A brief status from my side at this point after 6 weeks:

What’s going well

  • Cooking more, fermenting food and drinks again
  • Sleeping a lot better
  • Absorbing a lot of research and literature
  • Meeting lots of interesting people
  • Exploring Copenhagen more

Not going so well

  • Learnings feel scattered and unfocused
  • Starting to feel lonely working by myself
  • Struggle sitting at home

What I’m doing about it

To deal with the things not going so well, a few things are in the works. I already use cafees and workspaces a lot, but I can mostly do writing work.

To be able to do physical prototyping work and to feel less lonely, I am applying for a 12-week startup incubator course which will start in April. I think it could be a great opportunity to meet other people facing similar challenges, and have a place to work from.

To modularize my learning, I am creating timeboxes for myself and planning projects to work on during the coming months. I am trying to fold learning into projects. A few topics I’m wanting to learn and the preliminary plan:

  • March: Calculus using 3blue1brown
  • April: Deep Learning / GPT using Andrej Karpathy’s videos
  • May?: Transformers (not sure when/where yet)
  • May?: Procedural mechanisms (not sure when/where yet)

For Calculus, I did actually take (and surprisingly pass) it at uni, but I never really learned and it seems to be foundational for learning ML.

Volunteering and local clubs

I have also volunteered to help start up a local Coding Pirates club where kids can learn to code. I’m really excited to play and learn with kids, and hopefully reconnect with some of the products I’ve helped design.

I also want to be part of things, however, where I don’t have to lead or drive things, but can just have fun. Together with a friend, I recently started going to CPH MUSIC MAKER SPACE which is a sound hacking community that meets every week to build music machines.

This week, I soldered up a couple of Breadboard Friends, a set of helper modules designed by the legendary Eurorack synthesizer manufacturer Mutable Instruments aka. Émilie Gillet.

“A couple of Breadboard Friends. Top breaks mini-jacks for CV/audio out to breadboard format, bottom breaks potentiometers out to breadboard.”

A couple of Breadboard Friends.
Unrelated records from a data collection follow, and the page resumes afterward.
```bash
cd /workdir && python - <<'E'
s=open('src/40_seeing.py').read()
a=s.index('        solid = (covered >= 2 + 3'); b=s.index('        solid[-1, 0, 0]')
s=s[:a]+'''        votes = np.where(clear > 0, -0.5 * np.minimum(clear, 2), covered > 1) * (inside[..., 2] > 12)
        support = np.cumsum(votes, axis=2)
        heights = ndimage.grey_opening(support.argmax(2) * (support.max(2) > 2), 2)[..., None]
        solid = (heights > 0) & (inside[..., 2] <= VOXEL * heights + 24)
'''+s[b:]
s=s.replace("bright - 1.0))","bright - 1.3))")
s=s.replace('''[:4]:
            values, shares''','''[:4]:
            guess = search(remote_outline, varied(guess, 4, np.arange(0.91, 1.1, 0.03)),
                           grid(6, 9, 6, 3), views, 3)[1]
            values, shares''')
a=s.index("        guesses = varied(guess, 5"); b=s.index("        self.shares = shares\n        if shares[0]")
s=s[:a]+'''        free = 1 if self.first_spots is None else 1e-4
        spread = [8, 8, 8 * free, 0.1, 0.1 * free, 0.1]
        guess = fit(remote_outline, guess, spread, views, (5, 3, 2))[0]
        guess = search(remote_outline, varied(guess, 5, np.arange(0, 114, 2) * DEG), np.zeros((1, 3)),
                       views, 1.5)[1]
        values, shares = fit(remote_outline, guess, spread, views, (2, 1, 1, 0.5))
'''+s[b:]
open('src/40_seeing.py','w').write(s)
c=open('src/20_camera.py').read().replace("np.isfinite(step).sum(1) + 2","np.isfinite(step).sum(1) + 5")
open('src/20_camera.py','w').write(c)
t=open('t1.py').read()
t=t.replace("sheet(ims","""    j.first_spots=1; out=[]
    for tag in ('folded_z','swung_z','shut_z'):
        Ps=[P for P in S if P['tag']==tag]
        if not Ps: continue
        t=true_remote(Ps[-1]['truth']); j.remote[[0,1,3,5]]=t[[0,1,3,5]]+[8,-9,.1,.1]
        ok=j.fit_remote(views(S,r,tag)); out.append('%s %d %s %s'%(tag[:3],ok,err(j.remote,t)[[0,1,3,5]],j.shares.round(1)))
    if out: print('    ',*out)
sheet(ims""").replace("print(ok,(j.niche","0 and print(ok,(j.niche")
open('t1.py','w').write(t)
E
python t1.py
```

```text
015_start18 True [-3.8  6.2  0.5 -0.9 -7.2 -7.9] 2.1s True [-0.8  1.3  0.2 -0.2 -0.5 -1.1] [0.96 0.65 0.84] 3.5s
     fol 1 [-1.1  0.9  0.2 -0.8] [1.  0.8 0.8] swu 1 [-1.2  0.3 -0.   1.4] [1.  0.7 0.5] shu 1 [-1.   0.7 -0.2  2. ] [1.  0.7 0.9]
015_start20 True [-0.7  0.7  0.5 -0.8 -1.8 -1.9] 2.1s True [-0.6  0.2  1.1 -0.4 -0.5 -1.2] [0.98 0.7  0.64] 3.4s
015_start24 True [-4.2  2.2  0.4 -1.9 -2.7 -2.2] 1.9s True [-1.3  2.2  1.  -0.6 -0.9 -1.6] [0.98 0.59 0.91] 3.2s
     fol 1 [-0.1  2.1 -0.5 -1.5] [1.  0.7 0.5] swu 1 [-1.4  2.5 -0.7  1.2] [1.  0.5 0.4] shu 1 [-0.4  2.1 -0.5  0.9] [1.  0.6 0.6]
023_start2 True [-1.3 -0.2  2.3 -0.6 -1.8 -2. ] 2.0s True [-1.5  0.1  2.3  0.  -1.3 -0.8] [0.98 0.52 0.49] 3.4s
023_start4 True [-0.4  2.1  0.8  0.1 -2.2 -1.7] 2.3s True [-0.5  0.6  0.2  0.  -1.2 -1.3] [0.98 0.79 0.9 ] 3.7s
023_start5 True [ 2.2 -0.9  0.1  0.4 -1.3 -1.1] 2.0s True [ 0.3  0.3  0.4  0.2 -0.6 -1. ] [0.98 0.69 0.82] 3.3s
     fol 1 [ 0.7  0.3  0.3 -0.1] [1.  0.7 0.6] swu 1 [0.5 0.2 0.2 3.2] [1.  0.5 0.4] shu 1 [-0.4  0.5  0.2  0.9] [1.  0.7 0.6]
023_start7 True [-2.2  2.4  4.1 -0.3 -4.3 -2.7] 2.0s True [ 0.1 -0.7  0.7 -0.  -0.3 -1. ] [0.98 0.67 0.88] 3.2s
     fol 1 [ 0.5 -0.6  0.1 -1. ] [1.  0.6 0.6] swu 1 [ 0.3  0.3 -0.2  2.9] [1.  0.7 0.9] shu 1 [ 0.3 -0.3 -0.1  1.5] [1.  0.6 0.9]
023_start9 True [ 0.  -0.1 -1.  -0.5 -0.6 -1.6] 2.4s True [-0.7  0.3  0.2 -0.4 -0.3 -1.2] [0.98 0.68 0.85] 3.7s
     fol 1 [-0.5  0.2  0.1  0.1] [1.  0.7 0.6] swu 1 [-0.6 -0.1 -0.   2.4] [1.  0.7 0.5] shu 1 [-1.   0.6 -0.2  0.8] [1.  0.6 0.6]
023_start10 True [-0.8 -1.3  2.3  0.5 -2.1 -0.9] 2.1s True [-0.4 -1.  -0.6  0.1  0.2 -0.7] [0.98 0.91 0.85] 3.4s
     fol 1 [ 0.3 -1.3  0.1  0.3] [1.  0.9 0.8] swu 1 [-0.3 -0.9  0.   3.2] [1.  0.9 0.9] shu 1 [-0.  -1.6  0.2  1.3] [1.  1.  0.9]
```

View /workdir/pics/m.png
Top breaks mini-jacks for CV/audio out to breadboard format, bottom breaks potentiometers out to breadboard.

I have a number of MI modules, but what I especially love by Émilie is how incredibly thoughtful the modules are designed and that all hardware and software is open source.

My current big picture plan is to use the Raspberry Pico as my MCU and MicroPython for use in my eurorack synth, and write a set of modules for doing audio/CV stuff. The Pico W will soon have BLE support, and I was thinking I could make a sequencer app on a phone and use it to talk to a Pico W in a eurorack. Would also love to play with AI x Eurorack. More on this later probably.

Blog updates

Fixed an issue that content was overflowing on mobile. Didn’t show up when using responsive mode in my desktop browser. Good reminder to always test on device.